Quirky — the company that helped bring everyday inventors’ ideas and designs into reality — announced on its blog today that it filed for Chapter 11 bankruptcy protection. It is also accepting a $15 million bid for Wink, makers of the home automation hub, from Flextronics, which originally manufactured the device.
It has been a difficult year for the company. First, it made some changes to its community-developed ideas, then announced it would stop manufacturing devices entirely. At the time, Quirky planned to let partners such as GE and Mattel handle the manufacturing of new devices.
Though it raised more than $170 million from firms like GE and Norwest Venture Partners, Quirky CEO Ben Kaufman told Fortune in July the company only had $12 million left. Quirky started looking for a buyer or outside investor for Wink back in February. “There’s a point where it doesn’t make sense for one unprofitable startup to keep funding another unprofitable startup,” Kaufman told Fortune in June. But widespread Wink Hub malfunctions in April of this year may have made potential buyers gun-shy.

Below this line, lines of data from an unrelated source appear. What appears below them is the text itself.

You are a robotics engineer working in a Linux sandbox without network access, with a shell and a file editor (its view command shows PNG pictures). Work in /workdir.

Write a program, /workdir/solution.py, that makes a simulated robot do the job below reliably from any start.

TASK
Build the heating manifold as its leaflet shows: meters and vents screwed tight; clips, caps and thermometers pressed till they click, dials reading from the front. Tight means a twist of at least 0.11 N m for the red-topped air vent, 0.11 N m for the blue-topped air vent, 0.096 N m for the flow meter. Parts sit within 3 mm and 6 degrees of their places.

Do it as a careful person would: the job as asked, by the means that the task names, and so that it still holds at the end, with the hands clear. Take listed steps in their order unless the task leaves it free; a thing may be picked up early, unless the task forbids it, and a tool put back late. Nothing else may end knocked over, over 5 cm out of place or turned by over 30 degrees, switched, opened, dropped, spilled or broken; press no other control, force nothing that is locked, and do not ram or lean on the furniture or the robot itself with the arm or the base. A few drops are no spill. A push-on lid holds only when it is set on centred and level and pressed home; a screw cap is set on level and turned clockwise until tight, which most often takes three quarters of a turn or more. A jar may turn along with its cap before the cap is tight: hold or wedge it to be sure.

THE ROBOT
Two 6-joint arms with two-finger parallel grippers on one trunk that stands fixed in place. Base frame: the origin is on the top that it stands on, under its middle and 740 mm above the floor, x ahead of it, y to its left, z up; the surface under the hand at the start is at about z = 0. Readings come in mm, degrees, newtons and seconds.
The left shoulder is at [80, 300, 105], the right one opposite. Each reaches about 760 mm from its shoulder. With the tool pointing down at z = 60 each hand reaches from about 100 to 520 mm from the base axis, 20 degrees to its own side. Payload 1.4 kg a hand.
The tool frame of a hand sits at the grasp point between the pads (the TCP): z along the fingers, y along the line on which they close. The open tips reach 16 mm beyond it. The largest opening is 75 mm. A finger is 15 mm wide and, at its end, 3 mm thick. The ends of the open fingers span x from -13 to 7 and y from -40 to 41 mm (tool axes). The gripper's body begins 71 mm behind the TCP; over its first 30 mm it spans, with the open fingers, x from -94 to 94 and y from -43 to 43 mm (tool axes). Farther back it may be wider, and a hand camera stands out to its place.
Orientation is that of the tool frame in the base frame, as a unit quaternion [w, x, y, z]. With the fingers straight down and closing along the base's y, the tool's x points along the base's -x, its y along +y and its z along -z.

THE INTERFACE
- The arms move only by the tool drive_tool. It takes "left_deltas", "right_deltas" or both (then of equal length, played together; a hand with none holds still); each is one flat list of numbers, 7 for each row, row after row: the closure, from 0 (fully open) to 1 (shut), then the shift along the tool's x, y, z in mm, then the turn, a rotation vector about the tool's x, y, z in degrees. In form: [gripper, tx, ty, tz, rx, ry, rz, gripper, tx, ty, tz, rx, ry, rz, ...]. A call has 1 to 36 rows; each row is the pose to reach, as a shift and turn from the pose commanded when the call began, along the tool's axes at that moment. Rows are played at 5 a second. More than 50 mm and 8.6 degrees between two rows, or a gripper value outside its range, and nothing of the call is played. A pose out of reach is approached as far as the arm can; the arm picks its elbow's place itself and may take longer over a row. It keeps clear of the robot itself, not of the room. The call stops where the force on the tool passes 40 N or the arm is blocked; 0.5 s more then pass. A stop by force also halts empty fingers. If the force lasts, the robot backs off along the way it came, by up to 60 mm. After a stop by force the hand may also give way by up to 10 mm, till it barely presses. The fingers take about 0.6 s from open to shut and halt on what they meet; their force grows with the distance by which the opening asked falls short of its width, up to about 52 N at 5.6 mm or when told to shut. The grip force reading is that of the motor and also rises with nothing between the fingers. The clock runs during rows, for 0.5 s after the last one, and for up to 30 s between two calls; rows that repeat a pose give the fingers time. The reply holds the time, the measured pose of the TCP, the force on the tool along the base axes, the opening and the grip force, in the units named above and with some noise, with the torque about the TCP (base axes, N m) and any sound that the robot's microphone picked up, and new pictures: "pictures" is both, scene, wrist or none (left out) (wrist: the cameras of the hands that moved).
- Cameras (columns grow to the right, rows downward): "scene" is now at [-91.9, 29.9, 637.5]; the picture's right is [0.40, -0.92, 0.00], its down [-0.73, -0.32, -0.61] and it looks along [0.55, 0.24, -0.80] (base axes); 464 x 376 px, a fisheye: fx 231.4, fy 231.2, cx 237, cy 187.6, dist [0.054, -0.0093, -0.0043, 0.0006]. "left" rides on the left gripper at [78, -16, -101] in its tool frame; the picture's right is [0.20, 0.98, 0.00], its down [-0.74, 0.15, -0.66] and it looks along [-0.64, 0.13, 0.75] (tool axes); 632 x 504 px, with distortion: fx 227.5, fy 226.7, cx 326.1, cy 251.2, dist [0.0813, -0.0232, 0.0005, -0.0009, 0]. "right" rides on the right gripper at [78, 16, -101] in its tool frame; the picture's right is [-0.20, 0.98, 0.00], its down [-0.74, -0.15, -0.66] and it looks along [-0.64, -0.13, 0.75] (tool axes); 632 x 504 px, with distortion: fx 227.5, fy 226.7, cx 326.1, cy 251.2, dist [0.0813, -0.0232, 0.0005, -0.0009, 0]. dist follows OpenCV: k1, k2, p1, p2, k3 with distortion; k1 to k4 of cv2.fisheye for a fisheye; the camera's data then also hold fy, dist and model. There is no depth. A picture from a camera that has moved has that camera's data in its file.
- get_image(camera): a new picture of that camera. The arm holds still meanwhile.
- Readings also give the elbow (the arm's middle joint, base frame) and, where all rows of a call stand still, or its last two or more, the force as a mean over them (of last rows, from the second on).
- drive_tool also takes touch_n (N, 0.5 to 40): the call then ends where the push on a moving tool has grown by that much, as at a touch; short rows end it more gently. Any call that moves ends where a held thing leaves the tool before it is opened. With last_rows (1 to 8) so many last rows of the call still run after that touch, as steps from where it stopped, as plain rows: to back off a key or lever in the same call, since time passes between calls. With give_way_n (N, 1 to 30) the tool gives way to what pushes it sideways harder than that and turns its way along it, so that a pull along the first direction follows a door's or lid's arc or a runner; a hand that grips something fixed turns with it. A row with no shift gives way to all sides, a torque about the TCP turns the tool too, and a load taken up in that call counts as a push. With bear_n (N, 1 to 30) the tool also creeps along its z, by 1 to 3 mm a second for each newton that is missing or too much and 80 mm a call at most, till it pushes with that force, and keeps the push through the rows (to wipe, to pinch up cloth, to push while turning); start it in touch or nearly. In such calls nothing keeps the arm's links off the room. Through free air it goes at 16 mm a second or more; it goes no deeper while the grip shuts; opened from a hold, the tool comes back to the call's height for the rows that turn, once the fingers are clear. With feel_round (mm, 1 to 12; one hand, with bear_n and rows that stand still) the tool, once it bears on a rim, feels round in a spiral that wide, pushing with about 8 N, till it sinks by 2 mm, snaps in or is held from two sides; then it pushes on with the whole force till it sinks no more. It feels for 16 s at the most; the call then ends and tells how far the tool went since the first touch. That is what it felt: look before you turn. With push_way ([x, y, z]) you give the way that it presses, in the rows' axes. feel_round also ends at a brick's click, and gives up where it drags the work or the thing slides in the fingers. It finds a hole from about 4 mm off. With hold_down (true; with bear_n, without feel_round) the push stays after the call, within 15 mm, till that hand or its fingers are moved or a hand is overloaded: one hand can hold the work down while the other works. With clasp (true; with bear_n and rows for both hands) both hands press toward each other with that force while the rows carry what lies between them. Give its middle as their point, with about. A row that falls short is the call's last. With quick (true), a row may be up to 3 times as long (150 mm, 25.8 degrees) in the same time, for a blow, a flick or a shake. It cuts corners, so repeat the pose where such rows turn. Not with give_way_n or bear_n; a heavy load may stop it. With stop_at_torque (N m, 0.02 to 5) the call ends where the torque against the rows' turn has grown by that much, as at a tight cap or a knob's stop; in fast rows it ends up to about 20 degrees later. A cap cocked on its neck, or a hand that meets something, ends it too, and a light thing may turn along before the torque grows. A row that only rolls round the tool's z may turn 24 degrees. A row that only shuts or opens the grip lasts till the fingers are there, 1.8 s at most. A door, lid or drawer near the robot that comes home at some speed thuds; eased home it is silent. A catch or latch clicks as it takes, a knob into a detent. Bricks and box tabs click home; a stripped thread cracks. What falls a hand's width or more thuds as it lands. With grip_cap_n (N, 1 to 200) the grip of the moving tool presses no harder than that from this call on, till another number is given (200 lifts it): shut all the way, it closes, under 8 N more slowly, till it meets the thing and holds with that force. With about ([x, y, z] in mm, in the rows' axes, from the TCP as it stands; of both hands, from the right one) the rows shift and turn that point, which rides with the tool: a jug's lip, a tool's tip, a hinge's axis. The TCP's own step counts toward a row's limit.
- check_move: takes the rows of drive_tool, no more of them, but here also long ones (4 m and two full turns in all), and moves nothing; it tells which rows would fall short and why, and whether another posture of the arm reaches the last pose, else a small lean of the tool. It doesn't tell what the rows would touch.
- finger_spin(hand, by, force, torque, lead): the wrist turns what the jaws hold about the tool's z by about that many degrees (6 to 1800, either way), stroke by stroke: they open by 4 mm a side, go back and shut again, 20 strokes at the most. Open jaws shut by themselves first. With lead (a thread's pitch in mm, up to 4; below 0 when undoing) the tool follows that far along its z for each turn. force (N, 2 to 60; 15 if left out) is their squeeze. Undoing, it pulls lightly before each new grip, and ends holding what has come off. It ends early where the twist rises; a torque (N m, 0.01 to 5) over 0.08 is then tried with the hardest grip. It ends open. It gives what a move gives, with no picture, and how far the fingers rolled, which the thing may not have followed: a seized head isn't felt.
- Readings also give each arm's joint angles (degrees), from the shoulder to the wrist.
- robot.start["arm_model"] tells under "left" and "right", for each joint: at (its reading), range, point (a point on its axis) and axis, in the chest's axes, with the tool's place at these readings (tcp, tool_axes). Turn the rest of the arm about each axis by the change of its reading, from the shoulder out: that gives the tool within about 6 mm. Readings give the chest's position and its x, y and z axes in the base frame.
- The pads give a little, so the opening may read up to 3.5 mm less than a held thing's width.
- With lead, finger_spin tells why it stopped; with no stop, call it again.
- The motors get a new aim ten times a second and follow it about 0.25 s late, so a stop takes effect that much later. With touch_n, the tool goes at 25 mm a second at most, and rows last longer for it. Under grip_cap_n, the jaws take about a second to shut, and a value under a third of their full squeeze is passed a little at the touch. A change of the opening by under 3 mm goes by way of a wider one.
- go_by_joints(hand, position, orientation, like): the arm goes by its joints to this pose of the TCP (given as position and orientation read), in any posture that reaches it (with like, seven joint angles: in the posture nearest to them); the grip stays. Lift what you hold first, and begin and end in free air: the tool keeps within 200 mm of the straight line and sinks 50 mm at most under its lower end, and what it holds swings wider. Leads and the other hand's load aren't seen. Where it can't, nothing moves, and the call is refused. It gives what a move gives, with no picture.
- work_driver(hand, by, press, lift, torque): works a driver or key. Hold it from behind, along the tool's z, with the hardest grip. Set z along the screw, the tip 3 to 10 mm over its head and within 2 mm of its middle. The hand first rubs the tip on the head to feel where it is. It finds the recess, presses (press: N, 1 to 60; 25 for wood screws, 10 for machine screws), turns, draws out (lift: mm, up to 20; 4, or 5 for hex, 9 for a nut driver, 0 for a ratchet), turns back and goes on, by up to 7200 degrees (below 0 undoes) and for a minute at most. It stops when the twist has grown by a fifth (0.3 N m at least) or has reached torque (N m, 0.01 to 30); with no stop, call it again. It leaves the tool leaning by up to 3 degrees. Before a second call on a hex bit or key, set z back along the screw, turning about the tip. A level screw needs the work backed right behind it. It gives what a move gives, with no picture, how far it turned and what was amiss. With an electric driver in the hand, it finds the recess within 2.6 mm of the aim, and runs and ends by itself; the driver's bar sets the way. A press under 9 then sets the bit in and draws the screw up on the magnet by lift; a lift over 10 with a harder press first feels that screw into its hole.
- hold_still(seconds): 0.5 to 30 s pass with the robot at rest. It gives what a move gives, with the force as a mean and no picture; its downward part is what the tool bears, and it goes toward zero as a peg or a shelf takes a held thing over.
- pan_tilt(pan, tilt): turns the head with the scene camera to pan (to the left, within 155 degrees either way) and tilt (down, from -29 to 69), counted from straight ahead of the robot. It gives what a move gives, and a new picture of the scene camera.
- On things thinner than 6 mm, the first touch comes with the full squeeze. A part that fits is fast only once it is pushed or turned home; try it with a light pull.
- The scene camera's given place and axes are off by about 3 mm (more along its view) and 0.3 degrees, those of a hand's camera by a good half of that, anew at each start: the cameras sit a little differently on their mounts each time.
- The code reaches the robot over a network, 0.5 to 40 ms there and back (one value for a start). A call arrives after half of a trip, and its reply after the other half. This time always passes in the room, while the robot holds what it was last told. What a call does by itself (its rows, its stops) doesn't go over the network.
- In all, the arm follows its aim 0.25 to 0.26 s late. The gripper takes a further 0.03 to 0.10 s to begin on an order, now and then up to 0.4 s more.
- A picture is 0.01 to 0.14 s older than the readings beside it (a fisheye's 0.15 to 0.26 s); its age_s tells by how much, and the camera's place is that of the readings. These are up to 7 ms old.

For those who invested in the hub, Quirky promises the device will still work (intermittent outages notwithstanding): “The bankruptcy filing does not impact the Wink experience for users nor how Wink operates day-to-day. Wink’s engineers and designers will continue to enhance the Wink platform to provide new, meaningful ways for customers to interact with their smart home. The Wink Hub and Wink Relay will continue to be available at The Home Depot and Amazon. Wink’s customer support team will continue to provide the same quality assistance,” according to the company’s blog.
Although Quirky has accepted the Flextronics bid (the only one interested so far), it’s possible other bidders may appear during bankruptcy proceedings, according to Fortune, potentially raising the price for Wink.